The IDE and FDD cables were unsurprisingly very cheap however the rounded 68-pin SCSI cable was difficult to find. Even though it wasn’t much more expensive than the IDE/FDD cables, it came from the USA so with shipping costs it came in it an eye watering £30.
Moving on to the mass storage, we’re eons before solid state disks for this build so I’ve gone with an IBM Ultrastar 36GB 10krpm SCSI drive and two Western Digital 80GB 10krpm SATA drives. Readers who are still awake at this point might notice that the Raptors didn’t hit the market until late 2005, but I’m bending my ‘turn of the millennium era parts’ rule for these. I wanted to see how two of them in RAID0 (striped) would perform with the Highpoint HPT370 controller. All three drives came from eBay at a rather acceptable total cost of £35.

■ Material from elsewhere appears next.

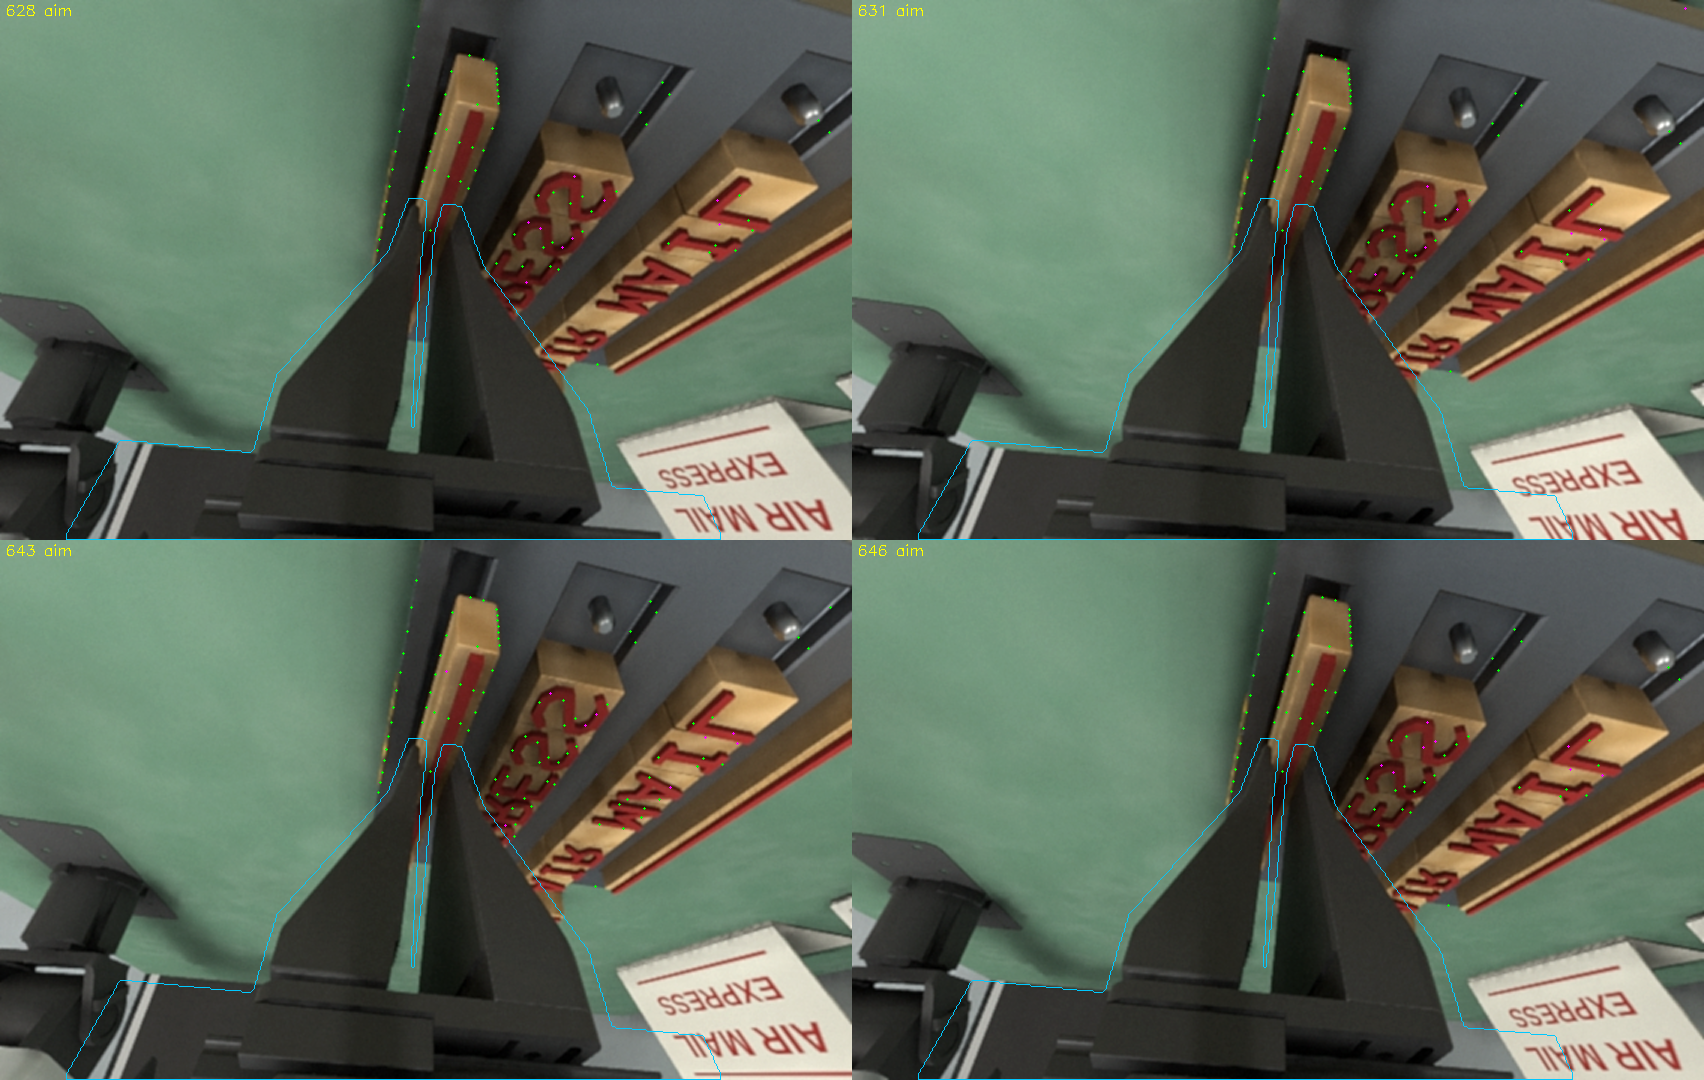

The Raptor drives have SATA connectors so I will be using PATA/SATA converter boards to connect them to the motherboard. Ironically these original Raptor drives were actually internally PATA disks which had SATA bridge chips on the control board.
Here are the two SATA to PATA (IDE) adapter boards which I mentioned above for use with the WD Raptor drives. They were £2 each from China on eBay.
No uber PC from the early 2000s is complete without a 5.25” hard drive caddy (sometimes called a ‘removable drive rack’). This unbranded one is made from more plastic than I’d like but for £6 (new) from a computer forum I couldn’t pass it up. It accommodates 3.5” IDE HDDs and has two 40mm cooling fans.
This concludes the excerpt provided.